I literally had ALL the other parts here on the shelf, recycled from old projects: case, memory, drives, cables, etc.
I'm using this case: http://www.logicsupply.com/products/a7879 ..which I don't think I would recommend, but hey..it was just sitting there gathering dust.
I now have a nice, headless box running ubuntu server 12.04 x86_64 with a 4x2TB raid5 soft array and with an esata port for hooking up external drives.
So far, this seems like a perfectly capable mobo for use as a lms/squeezeboxserver + general purpose NAS platform.
For anyone interesting in building on this platform, I'd advise going with this case: http://www.newegg.com/Product/Produc...82E16811112339, using this power-supply: http://www.endpcnoise.com/cgi-bin/e/...t_power_supply.
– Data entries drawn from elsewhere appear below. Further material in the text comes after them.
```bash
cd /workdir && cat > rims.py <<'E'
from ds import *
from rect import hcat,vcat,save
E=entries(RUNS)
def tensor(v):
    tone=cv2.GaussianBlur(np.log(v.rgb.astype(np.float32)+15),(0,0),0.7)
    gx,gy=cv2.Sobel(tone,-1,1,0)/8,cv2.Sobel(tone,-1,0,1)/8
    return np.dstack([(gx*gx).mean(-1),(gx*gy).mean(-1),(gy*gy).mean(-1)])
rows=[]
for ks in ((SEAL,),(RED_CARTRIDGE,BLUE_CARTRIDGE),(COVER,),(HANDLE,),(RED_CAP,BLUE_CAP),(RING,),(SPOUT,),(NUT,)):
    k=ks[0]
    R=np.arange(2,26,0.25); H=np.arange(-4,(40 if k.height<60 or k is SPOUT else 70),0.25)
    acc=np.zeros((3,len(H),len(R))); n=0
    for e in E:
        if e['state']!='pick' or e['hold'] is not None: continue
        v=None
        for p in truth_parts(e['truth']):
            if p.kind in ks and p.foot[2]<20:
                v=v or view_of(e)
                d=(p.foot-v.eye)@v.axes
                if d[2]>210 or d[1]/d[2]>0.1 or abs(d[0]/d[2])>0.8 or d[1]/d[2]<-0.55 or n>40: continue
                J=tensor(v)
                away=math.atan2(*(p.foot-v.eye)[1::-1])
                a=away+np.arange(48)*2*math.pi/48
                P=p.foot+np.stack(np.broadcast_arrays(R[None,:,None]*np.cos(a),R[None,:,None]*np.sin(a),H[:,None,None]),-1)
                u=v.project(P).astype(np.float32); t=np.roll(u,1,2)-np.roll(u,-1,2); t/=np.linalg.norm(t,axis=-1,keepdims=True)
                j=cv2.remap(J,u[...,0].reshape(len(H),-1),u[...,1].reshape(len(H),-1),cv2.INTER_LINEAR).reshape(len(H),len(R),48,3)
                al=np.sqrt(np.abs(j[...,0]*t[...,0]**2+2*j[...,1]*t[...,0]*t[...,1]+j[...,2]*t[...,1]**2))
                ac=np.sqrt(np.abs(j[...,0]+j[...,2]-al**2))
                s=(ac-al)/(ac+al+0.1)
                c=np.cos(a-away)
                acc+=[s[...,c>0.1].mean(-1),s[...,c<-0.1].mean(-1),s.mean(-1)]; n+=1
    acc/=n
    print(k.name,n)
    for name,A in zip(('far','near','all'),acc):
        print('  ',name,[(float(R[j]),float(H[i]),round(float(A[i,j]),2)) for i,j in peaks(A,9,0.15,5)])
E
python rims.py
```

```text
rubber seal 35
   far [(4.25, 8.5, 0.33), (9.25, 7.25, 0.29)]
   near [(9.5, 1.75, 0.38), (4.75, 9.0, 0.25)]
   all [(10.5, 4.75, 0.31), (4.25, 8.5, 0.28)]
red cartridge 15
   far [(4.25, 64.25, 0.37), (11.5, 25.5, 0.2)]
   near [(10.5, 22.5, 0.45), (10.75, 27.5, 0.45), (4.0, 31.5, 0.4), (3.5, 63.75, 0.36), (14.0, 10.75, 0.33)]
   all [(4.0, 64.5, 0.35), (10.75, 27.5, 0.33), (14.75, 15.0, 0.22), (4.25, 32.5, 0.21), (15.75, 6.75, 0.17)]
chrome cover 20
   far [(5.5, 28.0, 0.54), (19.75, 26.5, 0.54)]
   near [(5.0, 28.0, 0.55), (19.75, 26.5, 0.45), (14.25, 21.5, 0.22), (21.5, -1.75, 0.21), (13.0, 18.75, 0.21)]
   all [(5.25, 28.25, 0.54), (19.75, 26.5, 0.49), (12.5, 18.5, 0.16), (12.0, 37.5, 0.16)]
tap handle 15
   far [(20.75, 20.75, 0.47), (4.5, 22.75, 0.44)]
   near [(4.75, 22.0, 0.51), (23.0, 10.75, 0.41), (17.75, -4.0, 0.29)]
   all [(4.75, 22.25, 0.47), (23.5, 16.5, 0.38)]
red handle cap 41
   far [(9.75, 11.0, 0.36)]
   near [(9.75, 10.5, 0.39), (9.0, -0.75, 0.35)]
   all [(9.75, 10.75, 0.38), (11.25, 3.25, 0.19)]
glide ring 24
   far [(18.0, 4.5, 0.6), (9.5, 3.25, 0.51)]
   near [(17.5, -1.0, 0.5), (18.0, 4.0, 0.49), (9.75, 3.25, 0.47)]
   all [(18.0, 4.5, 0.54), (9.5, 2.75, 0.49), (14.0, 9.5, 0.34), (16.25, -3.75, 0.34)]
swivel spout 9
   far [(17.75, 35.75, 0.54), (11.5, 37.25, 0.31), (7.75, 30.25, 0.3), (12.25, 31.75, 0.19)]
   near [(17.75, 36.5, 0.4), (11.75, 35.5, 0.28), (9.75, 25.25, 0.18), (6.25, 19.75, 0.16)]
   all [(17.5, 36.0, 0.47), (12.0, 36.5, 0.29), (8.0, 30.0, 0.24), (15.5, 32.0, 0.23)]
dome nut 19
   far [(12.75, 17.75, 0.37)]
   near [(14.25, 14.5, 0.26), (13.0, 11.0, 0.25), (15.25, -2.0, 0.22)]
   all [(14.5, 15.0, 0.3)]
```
You need a 'shorty' power-supply with that case to keep from impinging on the internal drive mounts.
Even if you're not interested in building a big raid box and only plan on mounting one or two drives in a smaller case, at $79, this mobo still seems like a decent choice. This is SO much cheaper and SO much more capable than all the Via EPIA and atom based mini-itx boards I've used over the years.
And WOL worked out of the box. No fiddling beyond a single simple BIOS setting.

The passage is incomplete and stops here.